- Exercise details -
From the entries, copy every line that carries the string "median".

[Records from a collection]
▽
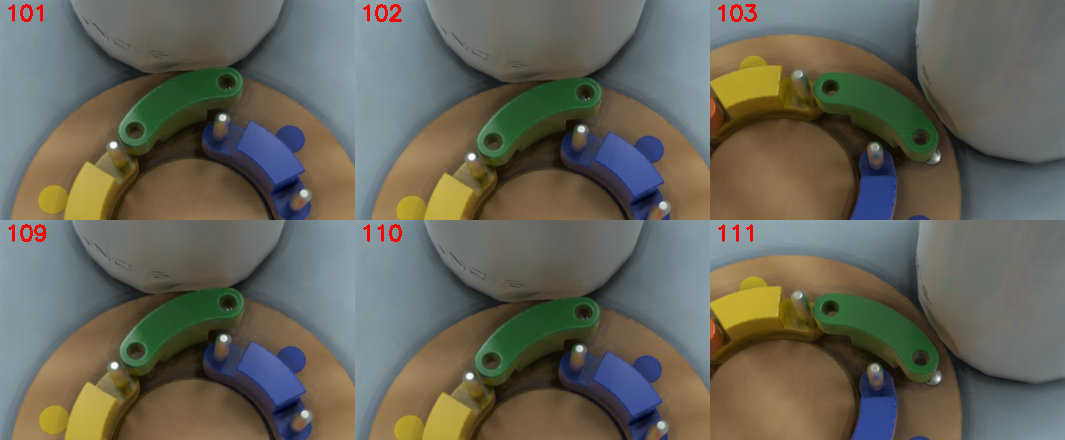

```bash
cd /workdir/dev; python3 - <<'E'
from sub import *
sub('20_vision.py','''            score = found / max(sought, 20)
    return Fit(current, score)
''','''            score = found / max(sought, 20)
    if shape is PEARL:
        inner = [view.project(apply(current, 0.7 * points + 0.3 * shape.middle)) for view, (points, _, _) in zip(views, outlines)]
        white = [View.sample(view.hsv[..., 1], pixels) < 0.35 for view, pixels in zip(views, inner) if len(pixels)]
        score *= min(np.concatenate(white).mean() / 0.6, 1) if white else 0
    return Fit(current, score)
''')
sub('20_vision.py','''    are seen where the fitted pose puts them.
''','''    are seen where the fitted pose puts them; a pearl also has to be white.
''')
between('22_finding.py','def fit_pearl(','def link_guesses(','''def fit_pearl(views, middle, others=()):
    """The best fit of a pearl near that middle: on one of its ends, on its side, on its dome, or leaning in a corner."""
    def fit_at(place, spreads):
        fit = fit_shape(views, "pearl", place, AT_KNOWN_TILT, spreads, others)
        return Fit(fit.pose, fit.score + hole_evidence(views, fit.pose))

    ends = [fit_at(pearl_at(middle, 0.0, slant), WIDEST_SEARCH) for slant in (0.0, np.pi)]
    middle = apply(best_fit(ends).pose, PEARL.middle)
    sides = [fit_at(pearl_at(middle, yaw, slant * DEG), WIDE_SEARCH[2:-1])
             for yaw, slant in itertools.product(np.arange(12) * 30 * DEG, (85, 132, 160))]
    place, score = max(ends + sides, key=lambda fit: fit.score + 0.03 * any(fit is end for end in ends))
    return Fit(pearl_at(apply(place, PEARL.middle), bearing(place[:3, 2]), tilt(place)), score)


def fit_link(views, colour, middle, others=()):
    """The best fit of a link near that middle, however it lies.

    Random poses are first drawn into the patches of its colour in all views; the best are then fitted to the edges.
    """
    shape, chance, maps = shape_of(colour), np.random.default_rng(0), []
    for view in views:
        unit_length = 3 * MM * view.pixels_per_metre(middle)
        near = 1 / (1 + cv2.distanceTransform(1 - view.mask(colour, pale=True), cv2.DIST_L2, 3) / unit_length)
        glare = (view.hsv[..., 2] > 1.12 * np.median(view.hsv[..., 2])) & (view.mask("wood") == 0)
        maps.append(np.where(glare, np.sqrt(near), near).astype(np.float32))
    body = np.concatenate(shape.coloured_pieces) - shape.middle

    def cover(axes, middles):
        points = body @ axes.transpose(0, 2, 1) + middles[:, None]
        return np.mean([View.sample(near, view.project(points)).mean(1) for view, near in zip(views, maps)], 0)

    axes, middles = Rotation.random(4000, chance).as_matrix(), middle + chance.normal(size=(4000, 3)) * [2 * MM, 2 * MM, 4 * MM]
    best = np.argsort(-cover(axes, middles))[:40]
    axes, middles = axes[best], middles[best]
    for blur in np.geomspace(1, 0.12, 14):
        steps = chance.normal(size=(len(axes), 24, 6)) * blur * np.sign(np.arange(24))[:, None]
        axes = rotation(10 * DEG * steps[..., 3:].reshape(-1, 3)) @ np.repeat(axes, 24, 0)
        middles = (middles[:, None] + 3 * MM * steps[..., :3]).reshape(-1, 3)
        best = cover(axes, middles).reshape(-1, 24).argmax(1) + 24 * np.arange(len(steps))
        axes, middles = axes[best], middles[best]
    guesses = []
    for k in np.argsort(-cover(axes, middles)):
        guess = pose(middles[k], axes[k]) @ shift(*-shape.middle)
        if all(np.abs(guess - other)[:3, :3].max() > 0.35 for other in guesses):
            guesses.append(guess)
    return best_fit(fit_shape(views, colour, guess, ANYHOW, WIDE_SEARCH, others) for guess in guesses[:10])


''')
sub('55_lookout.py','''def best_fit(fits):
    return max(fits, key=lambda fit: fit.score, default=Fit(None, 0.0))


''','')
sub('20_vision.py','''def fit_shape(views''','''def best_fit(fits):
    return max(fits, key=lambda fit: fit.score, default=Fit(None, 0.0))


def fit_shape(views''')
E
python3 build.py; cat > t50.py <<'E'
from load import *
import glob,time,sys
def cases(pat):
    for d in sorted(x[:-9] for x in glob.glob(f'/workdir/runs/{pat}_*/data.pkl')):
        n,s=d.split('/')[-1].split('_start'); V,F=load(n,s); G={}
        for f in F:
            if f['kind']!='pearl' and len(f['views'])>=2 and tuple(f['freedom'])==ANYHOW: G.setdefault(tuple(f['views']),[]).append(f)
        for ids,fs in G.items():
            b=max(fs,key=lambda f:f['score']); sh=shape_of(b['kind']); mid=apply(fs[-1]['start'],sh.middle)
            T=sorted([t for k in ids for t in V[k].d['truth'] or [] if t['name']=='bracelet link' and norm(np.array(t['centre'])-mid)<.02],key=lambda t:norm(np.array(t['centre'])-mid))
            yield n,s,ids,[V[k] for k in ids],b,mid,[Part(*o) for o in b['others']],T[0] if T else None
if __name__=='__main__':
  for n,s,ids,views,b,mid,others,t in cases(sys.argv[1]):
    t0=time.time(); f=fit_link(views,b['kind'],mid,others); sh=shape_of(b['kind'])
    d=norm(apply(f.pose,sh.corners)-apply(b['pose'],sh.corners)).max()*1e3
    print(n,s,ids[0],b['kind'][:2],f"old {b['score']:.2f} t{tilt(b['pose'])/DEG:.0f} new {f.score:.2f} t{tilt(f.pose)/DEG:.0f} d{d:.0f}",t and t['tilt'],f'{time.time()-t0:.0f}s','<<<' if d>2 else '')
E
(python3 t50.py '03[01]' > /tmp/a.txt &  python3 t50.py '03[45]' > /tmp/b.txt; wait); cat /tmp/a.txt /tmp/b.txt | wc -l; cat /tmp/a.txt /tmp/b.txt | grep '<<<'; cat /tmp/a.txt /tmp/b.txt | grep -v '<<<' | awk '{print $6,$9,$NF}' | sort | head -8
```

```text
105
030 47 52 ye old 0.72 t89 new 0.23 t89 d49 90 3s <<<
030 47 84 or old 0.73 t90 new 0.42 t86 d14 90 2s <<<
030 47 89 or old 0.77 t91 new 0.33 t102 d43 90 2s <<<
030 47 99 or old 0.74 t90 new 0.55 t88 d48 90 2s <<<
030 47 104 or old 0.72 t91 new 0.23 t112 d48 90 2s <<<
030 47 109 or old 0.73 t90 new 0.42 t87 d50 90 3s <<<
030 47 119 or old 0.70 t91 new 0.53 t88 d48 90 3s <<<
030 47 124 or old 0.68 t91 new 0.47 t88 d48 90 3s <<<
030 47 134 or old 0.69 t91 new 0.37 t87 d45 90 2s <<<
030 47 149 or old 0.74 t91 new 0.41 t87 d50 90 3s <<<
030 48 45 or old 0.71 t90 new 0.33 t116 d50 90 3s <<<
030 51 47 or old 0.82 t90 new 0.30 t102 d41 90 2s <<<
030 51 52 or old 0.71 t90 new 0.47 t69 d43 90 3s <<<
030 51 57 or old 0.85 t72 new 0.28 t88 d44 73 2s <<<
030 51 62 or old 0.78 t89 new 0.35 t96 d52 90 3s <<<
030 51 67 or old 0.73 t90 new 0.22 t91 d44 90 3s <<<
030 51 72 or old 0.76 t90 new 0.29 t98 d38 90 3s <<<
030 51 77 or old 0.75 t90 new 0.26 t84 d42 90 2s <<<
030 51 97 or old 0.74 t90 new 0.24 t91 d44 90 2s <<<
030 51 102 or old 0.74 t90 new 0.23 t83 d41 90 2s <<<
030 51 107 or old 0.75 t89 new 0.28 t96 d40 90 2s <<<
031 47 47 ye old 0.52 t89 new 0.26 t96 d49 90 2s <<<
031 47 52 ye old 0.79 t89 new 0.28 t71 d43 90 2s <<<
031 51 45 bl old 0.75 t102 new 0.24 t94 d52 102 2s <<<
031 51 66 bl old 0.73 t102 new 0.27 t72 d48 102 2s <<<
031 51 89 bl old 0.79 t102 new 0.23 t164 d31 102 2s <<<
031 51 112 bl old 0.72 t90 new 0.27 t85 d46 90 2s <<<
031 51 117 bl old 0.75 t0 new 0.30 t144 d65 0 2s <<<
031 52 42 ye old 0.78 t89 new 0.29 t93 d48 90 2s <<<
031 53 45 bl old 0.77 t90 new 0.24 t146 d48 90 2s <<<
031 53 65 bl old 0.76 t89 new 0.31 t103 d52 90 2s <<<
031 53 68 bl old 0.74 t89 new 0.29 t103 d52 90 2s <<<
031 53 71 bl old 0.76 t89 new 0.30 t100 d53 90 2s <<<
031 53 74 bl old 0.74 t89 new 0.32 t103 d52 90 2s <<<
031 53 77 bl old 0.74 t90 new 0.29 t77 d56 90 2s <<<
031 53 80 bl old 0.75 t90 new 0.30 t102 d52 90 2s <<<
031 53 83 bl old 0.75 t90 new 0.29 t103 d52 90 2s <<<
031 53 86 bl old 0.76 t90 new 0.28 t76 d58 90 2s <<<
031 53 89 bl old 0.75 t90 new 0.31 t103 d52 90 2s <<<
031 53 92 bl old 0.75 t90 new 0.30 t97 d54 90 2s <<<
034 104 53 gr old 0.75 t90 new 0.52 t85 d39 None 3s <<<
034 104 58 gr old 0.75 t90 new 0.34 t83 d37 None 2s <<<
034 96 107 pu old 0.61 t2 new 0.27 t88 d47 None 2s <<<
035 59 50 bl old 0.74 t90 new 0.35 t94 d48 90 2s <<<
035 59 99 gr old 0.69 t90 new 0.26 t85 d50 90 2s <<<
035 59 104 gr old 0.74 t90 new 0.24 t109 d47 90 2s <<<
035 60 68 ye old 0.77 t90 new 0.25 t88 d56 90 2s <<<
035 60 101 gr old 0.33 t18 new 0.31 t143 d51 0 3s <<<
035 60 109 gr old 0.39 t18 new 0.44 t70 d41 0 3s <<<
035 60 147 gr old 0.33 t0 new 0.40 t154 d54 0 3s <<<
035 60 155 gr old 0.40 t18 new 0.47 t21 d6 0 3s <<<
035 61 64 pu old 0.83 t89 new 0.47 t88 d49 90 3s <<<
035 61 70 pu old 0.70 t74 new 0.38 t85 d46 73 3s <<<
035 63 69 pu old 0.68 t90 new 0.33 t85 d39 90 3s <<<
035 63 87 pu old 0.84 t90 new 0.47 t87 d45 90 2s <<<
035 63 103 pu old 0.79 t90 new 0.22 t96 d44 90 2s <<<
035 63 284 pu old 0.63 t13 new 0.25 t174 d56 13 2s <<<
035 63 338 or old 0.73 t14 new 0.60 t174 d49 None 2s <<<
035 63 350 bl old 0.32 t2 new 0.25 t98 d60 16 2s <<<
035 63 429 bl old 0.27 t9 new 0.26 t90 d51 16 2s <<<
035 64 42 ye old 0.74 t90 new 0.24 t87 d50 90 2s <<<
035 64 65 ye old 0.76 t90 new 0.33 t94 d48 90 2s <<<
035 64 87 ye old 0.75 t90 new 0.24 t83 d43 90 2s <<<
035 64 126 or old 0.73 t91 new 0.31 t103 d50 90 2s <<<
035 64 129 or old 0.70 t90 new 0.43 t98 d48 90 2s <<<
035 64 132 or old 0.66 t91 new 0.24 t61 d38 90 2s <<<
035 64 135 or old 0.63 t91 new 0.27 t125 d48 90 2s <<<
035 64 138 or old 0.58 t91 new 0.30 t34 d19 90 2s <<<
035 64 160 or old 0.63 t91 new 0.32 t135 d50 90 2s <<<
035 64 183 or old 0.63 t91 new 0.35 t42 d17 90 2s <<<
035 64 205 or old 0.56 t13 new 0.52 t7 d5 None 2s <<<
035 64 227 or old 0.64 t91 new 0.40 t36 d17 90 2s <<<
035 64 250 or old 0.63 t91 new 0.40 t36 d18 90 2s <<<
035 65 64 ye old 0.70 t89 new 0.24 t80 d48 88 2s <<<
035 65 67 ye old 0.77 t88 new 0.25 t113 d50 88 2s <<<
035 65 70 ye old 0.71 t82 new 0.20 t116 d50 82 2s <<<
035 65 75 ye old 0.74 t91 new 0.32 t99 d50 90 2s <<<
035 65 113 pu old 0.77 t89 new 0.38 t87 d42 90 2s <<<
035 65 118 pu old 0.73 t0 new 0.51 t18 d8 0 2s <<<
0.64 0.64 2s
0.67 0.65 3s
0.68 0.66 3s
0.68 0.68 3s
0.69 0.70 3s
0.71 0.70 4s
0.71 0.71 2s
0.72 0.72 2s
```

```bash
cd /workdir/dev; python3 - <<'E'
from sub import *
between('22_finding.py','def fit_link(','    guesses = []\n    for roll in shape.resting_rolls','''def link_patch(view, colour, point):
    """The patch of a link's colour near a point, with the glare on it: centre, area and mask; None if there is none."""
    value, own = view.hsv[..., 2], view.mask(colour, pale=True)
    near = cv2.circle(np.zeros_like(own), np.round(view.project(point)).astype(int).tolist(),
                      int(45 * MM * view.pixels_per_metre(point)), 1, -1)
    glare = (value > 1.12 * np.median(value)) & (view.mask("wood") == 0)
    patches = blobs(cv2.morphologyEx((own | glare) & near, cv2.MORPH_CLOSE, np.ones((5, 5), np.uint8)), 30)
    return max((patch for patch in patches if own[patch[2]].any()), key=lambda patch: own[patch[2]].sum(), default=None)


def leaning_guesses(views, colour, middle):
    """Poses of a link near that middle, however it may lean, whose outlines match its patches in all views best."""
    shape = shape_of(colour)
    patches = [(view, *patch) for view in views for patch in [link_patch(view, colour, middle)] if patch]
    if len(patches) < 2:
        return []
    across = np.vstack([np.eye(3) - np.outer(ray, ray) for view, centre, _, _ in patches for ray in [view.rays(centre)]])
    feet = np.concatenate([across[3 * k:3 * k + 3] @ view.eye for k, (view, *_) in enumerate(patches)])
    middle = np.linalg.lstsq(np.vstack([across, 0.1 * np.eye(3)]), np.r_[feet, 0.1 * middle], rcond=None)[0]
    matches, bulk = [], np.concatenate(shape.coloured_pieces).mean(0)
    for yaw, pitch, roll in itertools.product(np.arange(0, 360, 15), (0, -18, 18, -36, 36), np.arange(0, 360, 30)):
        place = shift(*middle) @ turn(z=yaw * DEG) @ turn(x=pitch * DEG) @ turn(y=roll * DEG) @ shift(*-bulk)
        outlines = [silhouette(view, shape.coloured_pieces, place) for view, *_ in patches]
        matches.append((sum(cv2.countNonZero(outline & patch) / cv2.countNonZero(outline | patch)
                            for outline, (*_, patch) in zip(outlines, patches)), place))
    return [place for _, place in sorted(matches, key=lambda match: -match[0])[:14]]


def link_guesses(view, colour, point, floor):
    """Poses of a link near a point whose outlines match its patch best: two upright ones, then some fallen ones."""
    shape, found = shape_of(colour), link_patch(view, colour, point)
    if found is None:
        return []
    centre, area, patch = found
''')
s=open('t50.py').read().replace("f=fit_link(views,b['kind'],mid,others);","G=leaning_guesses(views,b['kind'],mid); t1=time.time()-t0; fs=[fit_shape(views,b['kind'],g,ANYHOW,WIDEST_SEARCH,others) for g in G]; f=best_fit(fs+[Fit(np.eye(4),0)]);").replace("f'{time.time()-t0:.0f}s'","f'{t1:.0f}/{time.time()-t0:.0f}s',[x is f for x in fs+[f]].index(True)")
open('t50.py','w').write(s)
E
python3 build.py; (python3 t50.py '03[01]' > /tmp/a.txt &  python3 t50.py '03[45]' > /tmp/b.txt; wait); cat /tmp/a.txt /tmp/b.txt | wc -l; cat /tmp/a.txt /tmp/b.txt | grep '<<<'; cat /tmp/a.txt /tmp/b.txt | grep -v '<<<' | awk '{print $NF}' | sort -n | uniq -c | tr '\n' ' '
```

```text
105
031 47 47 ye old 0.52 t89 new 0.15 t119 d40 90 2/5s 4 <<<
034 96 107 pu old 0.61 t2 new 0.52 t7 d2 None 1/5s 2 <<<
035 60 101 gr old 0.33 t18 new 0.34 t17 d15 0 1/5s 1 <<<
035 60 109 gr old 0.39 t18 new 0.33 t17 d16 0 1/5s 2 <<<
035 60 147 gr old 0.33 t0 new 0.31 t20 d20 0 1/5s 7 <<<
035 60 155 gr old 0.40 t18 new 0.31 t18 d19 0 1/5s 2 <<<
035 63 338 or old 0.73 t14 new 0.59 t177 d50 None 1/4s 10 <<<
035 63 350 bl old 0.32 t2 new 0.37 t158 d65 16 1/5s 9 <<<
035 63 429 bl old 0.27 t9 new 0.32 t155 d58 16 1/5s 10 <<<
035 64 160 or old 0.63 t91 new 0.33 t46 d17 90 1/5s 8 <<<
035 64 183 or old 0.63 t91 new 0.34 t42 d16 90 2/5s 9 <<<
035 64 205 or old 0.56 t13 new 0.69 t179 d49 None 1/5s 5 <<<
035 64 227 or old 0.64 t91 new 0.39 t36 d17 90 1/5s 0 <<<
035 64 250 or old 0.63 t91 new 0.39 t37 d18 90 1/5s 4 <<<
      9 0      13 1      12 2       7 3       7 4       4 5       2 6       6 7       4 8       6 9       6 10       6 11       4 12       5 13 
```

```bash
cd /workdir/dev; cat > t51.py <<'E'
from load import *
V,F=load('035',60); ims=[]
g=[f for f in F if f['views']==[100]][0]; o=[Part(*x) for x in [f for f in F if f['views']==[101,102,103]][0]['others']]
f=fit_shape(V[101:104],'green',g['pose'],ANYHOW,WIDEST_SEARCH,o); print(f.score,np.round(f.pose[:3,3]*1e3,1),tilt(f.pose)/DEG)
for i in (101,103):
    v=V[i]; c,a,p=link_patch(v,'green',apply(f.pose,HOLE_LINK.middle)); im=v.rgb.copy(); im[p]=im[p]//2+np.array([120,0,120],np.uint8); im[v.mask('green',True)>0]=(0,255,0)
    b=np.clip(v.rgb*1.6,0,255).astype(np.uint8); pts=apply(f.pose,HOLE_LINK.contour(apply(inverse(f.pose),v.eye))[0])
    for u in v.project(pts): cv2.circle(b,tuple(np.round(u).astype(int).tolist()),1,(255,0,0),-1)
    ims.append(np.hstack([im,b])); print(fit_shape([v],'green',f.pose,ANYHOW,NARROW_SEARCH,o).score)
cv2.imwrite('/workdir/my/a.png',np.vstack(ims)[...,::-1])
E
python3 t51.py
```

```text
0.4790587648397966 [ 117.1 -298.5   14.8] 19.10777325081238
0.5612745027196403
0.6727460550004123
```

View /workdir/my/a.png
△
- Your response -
        glare = (view.hsv[..., 2] > 1.12 * np.median(view.hsv[..., 2])) & (view.mask("wood") == 0)
    glare = (value > 1.12 * np.median(value)) & (view.mask("wood") == 0)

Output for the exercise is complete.